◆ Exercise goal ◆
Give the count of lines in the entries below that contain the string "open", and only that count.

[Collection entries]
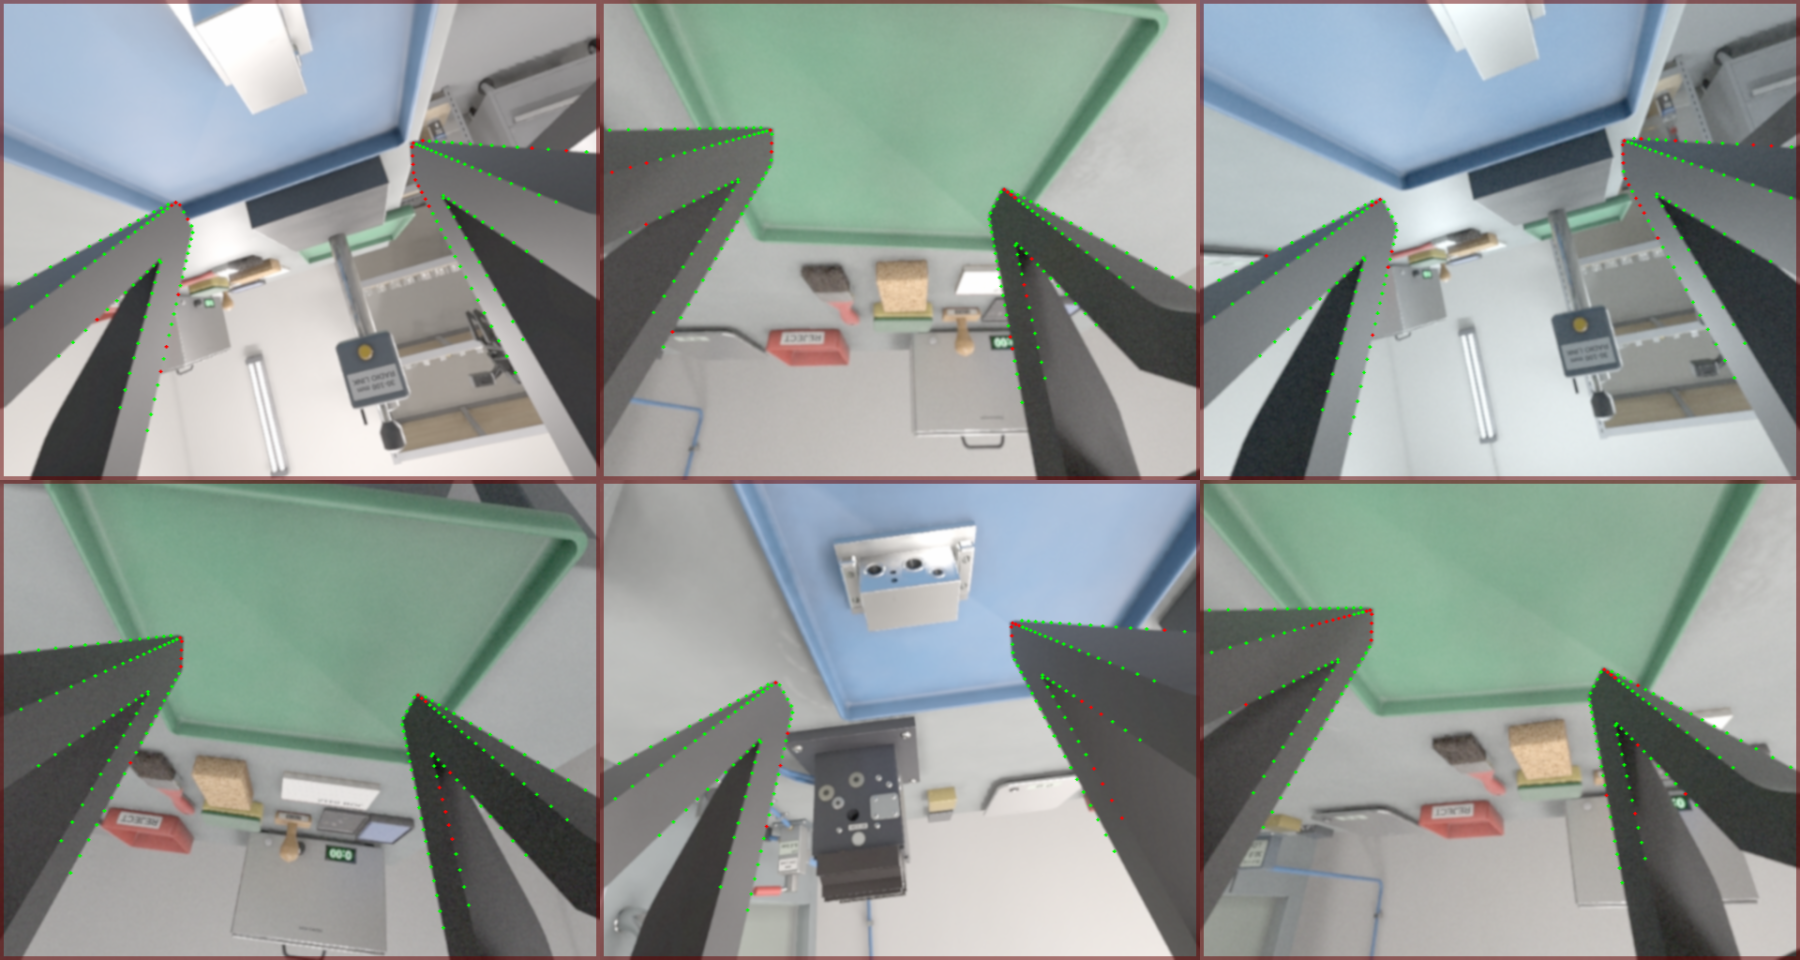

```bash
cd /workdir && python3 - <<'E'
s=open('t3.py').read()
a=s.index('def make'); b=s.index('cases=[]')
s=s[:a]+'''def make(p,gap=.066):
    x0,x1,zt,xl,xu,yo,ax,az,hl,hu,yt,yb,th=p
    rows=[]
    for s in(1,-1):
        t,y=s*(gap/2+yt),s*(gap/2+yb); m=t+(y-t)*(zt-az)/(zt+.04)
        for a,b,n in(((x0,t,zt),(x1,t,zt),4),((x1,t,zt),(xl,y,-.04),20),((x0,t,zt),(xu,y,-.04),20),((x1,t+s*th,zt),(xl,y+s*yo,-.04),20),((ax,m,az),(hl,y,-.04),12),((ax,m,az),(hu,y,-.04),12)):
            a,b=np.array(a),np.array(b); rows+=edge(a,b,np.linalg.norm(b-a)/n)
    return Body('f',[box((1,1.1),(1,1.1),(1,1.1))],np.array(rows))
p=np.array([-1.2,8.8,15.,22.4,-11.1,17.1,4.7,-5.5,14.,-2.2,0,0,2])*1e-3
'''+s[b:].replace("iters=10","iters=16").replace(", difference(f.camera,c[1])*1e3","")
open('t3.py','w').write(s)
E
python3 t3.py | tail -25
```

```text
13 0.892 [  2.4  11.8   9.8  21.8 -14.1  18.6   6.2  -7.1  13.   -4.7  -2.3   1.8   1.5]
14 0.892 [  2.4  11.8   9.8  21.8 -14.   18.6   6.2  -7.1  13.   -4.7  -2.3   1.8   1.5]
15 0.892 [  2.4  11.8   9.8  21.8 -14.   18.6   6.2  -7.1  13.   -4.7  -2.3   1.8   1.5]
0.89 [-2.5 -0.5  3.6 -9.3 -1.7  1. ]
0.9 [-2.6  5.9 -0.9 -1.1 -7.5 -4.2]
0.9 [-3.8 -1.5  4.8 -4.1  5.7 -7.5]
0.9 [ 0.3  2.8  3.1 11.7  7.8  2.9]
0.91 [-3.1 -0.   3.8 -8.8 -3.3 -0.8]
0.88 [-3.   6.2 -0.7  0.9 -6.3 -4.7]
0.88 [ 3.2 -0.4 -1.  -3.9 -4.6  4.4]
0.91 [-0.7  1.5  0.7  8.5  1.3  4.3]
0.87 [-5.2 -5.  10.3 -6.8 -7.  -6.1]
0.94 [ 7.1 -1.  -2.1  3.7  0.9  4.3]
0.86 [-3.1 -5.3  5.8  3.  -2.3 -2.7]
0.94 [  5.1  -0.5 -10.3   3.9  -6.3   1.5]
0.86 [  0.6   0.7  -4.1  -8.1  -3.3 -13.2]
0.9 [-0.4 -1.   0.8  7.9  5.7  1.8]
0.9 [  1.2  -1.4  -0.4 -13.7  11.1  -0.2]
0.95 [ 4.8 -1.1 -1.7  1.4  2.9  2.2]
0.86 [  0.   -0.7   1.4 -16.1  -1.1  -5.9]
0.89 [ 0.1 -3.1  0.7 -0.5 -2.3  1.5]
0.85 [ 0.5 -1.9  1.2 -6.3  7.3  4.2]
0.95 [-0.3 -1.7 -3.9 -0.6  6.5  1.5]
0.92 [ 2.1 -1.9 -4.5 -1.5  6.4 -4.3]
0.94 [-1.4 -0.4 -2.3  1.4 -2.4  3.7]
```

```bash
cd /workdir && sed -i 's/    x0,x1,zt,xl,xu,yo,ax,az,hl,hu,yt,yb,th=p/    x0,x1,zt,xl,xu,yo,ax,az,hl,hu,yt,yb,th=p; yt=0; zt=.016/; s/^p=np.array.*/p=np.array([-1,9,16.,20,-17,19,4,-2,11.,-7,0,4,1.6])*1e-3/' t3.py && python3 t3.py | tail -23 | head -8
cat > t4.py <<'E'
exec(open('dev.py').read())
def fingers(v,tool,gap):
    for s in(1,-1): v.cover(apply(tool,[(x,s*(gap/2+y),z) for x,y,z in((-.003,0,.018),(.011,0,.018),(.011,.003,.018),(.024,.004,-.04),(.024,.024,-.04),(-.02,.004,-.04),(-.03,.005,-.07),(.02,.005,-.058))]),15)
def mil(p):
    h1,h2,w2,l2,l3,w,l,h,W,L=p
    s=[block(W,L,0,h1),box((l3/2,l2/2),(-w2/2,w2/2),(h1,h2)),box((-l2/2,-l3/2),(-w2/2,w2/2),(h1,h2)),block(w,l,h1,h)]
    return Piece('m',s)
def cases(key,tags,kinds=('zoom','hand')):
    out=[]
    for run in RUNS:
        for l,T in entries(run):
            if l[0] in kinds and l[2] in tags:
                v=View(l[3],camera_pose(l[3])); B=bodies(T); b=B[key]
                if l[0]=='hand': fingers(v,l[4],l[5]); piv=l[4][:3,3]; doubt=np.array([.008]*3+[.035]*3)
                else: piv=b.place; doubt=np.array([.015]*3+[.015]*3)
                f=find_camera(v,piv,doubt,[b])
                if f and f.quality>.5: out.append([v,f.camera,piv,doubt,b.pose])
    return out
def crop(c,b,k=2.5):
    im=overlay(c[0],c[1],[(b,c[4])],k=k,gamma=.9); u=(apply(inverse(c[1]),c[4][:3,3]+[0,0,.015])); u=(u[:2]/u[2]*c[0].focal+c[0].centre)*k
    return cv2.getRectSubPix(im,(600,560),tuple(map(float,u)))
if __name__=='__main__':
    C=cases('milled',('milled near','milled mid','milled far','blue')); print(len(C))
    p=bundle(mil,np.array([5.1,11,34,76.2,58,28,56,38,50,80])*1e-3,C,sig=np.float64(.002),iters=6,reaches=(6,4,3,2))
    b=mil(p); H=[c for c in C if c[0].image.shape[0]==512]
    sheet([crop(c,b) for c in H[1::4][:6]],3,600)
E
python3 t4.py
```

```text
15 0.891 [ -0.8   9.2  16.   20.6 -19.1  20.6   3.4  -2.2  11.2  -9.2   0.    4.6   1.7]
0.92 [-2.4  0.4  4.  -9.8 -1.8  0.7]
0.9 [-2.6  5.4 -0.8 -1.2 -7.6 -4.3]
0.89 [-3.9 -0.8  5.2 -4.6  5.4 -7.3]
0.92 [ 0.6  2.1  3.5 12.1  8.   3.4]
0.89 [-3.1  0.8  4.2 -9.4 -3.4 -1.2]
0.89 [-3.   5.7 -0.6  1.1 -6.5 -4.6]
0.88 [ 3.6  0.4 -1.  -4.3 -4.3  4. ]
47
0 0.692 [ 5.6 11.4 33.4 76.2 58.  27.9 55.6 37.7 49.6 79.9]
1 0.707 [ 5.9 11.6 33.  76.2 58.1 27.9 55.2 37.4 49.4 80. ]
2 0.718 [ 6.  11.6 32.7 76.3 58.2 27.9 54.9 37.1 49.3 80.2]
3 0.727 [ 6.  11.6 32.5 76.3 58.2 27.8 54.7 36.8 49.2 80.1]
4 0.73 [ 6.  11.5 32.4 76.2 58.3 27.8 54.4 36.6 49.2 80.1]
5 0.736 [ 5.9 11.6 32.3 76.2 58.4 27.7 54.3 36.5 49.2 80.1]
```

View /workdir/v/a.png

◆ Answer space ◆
3